I drove home, wrapped Christmas gifts, cleaned the house, and hung out with the guys - my husband, our boy, and my brother, who was just back from serving a year in South Korea in the Air Force and was on a month-long "sister tour" to visit three of his five sisters who live outside of our home state of Michigan. I started feeling crampy from the moment I left the birth center and the cramps came and went over the next few hours. Our friends, K and J, were on stand-by to take Bug for the night and when I left the birth center, I'd called to give them a head's up, just in case the stripping did trigger something to happen. I really didn't think they needed to come, but K insisted, saying better safe than to have to pick him up in a rush at 3a.m. I'm so glad I caved and let him go with them that night because the cramps actually became contractions not long after.
Whereas I seem to remember every minute of my home labor with Bug, I have lost track of the hours I labored with Button... I really can't recall much of what I did at home other than lay over the birth ball and take a shower. My surges (I don't think I could really call them contractions) were erratic and variable in intensity. I wasn't sure how to take that since my labor with Bug flowed like clockwork and followed a very "normal" progression. I knew, of course, that things would be different the second time around, but it was confusing for me to know whether I was in labor or if my cramping was just an after-effect of the membrane stripping, which I understood could happen. Also, the contractions would come hot and heavy for a time and then back off. At one point, there was an hour between them. I wasn't totally sure whether I was truly in labor or not for much of the evening.
I think it was around midnight or 1:00 am when then intensity of the contractions ramped up and we called the birth center. The midwife on call was the very familiar and reassuring, Ms. D., the same wonderful woman who helped deliver our firstborn. When we arrived at the center, we settled into our familiar Yellow Room and I went through several contractions under Mrs. D's watch and soothing guidance. They varied from 3-4 minutes apart to as long as 9 minutes apart.
After some time, I didn't seem to be progressing much and there was a lot of pressure on my back, indicating that the baby's position may not have been just right in alignment, so Ms. D. suggested I do some stair climbing to help gently guide her into a better position. I think I did about 6 or 7 trips up and down the stairs, having several contractions with increasing intensity and frequency before I was so exhausted, I had to get back to the bed. I remember the walk from the stairwell back to the Yellow Room feeling like an eternity. Once I laid down, I almost immediately fell asleep and as I rested, the contractions slowed down quite a bit - again to about 9 minutes apart. I was so grateful for the rest. My husband was by my side while Ms. D. was in the downstairs office talking to the nurse on call. Little did we know, she was actually preparing to send us home to continue laboring until things progressed further.
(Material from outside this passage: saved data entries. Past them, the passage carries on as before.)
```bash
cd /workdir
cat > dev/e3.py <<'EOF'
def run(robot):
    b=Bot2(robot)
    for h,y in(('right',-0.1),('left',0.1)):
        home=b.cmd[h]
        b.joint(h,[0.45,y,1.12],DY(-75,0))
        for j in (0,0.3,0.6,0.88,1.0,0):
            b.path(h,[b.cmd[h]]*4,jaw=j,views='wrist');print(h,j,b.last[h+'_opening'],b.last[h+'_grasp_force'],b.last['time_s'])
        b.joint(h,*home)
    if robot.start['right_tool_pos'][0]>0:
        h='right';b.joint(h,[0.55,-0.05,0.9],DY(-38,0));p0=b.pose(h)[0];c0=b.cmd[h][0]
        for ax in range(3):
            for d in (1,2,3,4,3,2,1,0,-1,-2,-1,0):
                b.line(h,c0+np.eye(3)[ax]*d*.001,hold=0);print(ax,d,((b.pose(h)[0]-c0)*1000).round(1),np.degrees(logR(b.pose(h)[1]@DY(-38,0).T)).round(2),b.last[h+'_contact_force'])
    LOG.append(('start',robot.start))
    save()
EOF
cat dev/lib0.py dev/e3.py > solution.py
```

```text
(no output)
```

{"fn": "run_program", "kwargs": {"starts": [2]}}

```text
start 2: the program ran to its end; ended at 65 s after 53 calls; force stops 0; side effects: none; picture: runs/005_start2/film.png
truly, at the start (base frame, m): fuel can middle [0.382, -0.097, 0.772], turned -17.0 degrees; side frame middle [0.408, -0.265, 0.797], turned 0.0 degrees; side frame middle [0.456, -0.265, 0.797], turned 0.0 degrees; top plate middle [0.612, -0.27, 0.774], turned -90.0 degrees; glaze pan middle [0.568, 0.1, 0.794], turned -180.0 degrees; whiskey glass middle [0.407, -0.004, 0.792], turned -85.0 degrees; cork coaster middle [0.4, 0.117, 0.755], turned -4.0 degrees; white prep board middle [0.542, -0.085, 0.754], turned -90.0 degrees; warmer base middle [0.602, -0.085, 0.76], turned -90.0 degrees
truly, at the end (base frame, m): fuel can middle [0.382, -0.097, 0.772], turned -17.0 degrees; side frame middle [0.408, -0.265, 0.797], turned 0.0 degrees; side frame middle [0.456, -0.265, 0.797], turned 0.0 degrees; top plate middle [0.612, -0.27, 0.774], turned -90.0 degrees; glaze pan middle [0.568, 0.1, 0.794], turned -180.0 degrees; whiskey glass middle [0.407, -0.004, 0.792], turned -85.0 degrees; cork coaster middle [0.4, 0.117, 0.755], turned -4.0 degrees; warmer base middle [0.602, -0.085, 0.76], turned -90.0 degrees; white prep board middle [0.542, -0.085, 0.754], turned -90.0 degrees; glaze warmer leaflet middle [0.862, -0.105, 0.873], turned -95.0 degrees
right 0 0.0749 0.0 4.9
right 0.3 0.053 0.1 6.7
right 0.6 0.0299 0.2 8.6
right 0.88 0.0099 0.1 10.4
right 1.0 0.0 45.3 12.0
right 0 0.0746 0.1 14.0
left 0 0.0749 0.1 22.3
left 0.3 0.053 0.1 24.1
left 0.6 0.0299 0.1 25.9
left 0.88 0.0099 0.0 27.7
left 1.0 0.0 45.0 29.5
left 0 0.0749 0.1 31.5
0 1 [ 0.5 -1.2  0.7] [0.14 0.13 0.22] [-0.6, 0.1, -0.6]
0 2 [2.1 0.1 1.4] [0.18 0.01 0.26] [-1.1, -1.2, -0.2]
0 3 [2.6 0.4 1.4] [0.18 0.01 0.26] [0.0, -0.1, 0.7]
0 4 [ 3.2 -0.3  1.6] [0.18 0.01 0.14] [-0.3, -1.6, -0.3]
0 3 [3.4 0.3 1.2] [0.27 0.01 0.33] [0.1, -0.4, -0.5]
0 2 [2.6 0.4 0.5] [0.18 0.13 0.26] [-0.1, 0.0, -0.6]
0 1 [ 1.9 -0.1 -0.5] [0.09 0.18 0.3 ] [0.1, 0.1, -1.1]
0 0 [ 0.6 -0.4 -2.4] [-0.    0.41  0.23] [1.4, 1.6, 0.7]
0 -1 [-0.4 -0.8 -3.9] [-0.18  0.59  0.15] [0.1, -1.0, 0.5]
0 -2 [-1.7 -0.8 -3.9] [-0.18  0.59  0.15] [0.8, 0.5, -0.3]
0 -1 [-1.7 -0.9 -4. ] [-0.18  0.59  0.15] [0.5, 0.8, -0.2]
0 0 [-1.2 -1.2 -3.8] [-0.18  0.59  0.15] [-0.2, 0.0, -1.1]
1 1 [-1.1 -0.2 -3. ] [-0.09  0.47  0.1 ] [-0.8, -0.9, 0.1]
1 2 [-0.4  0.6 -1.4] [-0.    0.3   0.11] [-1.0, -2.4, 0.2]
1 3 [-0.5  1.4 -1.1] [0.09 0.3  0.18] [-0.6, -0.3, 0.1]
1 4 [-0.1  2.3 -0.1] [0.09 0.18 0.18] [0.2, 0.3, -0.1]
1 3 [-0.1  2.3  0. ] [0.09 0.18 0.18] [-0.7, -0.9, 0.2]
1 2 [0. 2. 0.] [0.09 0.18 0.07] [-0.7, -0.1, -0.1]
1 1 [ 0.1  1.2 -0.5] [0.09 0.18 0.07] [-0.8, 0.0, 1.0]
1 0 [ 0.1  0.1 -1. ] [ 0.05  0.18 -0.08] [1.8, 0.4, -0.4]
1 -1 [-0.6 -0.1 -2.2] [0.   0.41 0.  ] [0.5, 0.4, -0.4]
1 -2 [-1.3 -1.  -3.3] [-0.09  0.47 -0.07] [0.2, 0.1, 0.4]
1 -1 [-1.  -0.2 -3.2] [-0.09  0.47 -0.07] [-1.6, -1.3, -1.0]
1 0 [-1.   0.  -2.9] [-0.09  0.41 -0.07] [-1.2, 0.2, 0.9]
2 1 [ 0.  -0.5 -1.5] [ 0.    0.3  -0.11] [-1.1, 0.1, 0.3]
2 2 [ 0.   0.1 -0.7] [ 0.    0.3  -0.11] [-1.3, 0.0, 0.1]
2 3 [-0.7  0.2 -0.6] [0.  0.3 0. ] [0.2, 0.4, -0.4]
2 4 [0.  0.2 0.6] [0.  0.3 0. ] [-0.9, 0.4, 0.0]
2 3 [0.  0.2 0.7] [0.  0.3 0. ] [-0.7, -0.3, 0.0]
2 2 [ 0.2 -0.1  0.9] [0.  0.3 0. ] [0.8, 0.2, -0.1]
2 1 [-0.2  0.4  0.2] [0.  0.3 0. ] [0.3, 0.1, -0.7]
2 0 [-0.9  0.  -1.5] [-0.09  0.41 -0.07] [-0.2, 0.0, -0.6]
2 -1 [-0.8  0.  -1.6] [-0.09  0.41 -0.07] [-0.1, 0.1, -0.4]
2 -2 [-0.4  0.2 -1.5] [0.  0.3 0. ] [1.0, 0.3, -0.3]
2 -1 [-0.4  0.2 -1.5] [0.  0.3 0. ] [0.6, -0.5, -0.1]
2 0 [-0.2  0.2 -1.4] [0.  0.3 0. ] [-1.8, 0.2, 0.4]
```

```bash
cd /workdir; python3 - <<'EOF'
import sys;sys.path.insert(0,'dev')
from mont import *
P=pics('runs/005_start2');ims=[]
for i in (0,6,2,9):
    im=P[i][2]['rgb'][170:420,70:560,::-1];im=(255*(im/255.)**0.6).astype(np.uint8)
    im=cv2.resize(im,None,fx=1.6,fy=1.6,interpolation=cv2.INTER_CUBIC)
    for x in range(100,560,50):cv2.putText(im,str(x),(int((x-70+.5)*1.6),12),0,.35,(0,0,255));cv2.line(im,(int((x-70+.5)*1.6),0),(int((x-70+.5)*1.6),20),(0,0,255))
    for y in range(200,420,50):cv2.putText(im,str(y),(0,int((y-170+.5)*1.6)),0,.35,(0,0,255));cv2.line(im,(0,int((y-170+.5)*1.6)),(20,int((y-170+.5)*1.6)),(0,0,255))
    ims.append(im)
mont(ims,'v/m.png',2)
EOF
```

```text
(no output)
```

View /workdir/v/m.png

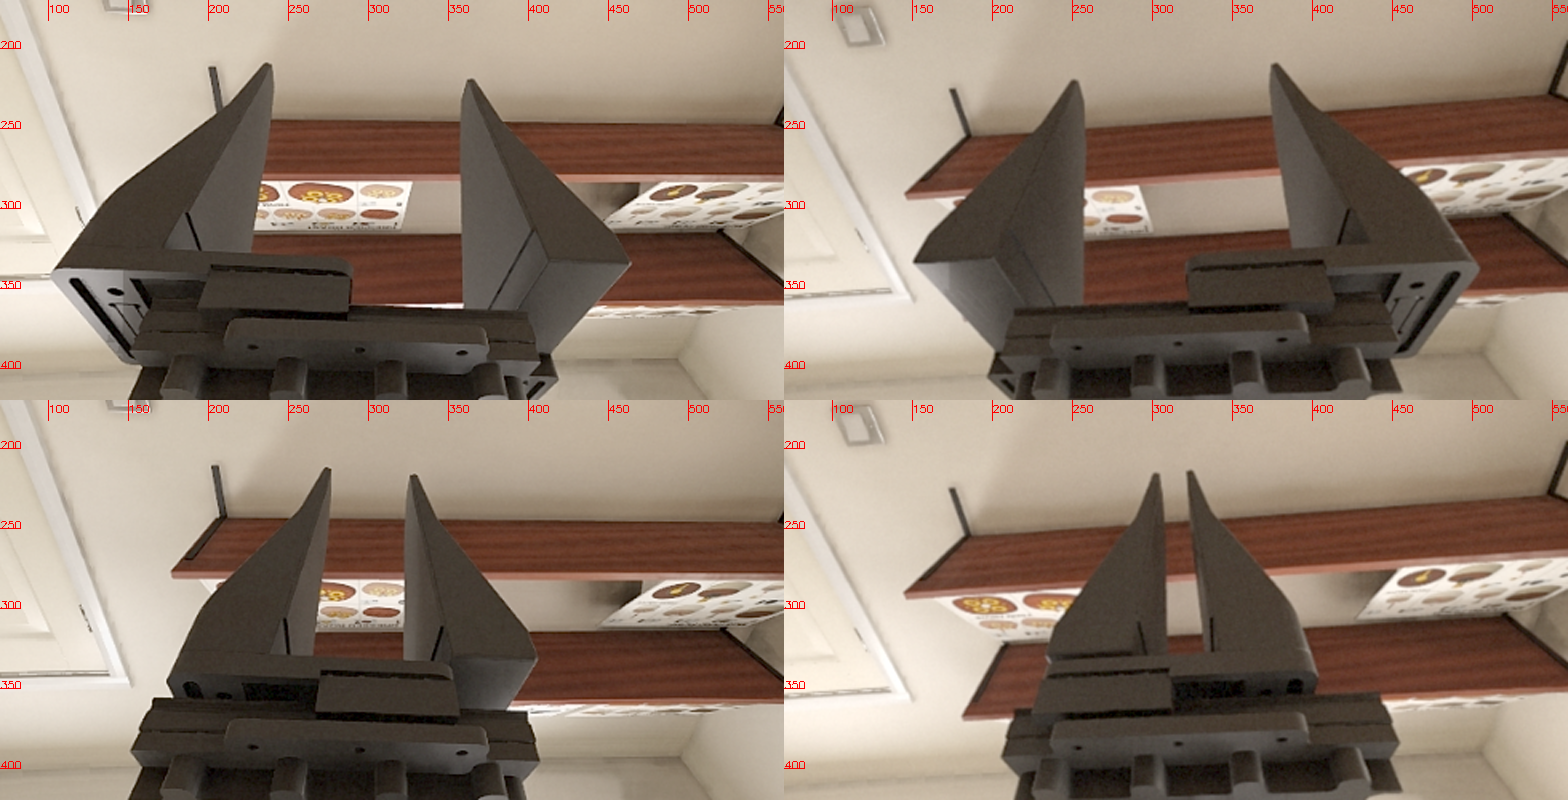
Being an outpatient facility, I was only able to be at the center for under 24 hours, so it's best to do the majority of laboring at home. Then, very unexpectedly, my water broke!
From the time of my water breaking at 5:35am to the arrival of our girl, it was just over an hour. My contractions went from 9 minutes apart to full speed ahead - fast and furious! Oh my, where they intense. Out of my mind intense. Other-worldly intense. Screaming at my husband "NEVER AGAIN" intense. He did his best to comfort me, feeling helpless as he watched me struggle through each contraction, but he did a wonderful job holding my hand and coaching me through it all. In the meantime, the nurse had been called, but things were happening so fast, we were worried she wasn't going to make it in time. Ms. D quickly schooled my husband on how to assist her with the delivery and after-care of the baby, if necessary. Thankfully, just as the baby was crowning, the nurse arrived. (Cue Hallelujah chorus from my deer-in-the-headlights husband, bless his heart.)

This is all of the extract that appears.